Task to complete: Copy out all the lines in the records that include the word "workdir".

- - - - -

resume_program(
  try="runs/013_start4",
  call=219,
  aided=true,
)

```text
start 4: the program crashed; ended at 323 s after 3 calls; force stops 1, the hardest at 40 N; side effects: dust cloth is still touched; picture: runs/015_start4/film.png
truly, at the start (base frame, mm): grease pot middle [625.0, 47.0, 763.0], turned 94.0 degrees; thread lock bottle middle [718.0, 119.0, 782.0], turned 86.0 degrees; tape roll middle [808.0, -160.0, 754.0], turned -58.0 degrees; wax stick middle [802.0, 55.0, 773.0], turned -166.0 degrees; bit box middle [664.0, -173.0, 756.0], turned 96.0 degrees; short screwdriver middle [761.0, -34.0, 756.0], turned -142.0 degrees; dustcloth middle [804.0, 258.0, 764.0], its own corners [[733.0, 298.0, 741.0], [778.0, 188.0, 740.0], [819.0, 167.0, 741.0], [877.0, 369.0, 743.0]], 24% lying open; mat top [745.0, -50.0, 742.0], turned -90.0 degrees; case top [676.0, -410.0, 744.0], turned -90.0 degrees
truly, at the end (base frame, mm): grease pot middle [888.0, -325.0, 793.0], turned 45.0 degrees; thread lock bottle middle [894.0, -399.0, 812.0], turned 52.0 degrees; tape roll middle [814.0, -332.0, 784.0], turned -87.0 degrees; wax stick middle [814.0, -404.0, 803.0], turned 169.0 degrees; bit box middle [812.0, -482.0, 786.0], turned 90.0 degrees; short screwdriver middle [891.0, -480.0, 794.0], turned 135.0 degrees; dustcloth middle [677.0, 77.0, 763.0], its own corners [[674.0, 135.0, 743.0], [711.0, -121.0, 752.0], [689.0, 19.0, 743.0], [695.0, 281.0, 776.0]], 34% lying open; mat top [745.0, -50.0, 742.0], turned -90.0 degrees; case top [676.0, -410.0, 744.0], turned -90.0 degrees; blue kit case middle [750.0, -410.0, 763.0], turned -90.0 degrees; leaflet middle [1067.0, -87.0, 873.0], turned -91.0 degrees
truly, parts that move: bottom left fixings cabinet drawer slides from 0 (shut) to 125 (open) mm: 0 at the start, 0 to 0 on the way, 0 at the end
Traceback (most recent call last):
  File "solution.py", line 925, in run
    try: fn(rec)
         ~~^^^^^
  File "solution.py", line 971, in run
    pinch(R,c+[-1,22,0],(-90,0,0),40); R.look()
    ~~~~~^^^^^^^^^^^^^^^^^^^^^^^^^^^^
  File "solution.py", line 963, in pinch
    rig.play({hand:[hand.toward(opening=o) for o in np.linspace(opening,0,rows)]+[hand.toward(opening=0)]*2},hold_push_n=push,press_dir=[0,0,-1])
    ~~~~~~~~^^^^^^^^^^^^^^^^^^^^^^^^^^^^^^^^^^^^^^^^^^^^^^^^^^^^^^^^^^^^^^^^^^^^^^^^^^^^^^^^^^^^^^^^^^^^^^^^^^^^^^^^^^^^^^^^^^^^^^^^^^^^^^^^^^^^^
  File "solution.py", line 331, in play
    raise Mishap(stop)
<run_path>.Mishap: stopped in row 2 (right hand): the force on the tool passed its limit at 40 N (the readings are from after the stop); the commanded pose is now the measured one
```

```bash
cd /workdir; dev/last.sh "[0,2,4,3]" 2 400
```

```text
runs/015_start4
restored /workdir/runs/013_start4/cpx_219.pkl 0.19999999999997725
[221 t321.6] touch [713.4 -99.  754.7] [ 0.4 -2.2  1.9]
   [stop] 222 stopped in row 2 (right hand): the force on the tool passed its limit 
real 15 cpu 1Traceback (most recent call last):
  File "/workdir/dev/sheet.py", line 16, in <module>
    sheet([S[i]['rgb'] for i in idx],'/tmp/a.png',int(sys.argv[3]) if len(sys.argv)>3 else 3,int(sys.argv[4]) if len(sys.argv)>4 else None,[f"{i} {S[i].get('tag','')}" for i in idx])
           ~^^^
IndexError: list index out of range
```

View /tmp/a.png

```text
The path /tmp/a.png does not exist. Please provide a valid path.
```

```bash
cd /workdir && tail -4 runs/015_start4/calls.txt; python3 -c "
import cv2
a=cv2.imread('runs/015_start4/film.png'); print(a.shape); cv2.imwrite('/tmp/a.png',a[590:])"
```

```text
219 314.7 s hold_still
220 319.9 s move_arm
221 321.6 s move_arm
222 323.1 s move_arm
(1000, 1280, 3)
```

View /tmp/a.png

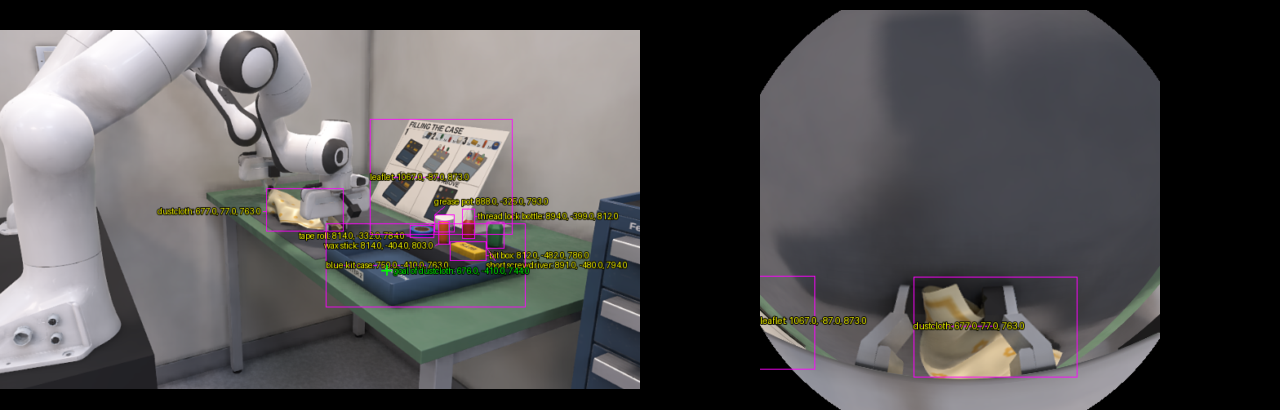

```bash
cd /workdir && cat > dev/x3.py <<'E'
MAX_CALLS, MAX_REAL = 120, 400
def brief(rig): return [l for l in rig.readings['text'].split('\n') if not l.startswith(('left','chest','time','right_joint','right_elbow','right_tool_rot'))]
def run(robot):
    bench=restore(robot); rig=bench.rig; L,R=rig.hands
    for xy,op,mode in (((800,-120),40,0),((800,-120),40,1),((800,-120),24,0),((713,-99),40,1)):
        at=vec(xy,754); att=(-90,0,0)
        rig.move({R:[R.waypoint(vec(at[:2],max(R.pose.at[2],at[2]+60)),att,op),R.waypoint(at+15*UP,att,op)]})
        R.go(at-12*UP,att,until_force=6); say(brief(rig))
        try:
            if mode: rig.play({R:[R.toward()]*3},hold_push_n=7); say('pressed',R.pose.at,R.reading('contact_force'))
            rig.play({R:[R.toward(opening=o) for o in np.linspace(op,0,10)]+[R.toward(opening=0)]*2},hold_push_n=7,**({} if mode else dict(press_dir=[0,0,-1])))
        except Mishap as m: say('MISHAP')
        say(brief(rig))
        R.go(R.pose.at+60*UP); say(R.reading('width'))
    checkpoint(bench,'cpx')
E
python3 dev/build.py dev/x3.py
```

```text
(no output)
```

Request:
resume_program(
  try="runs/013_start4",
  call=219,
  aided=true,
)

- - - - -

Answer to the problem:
cd /workdir; dev/last.sh "[0,2,4,3]" 2 400
restored /workdir/runs/013_start4/cpx_219.pkl 0.19999999999997725
  File "/workdir/dev/sheet.py", line 16, in <module>
cd /workdir && tail -4 runs/015_start4/calls.txt; python3 -c "
cd /workdir && cat > dev/x3.py <<'E'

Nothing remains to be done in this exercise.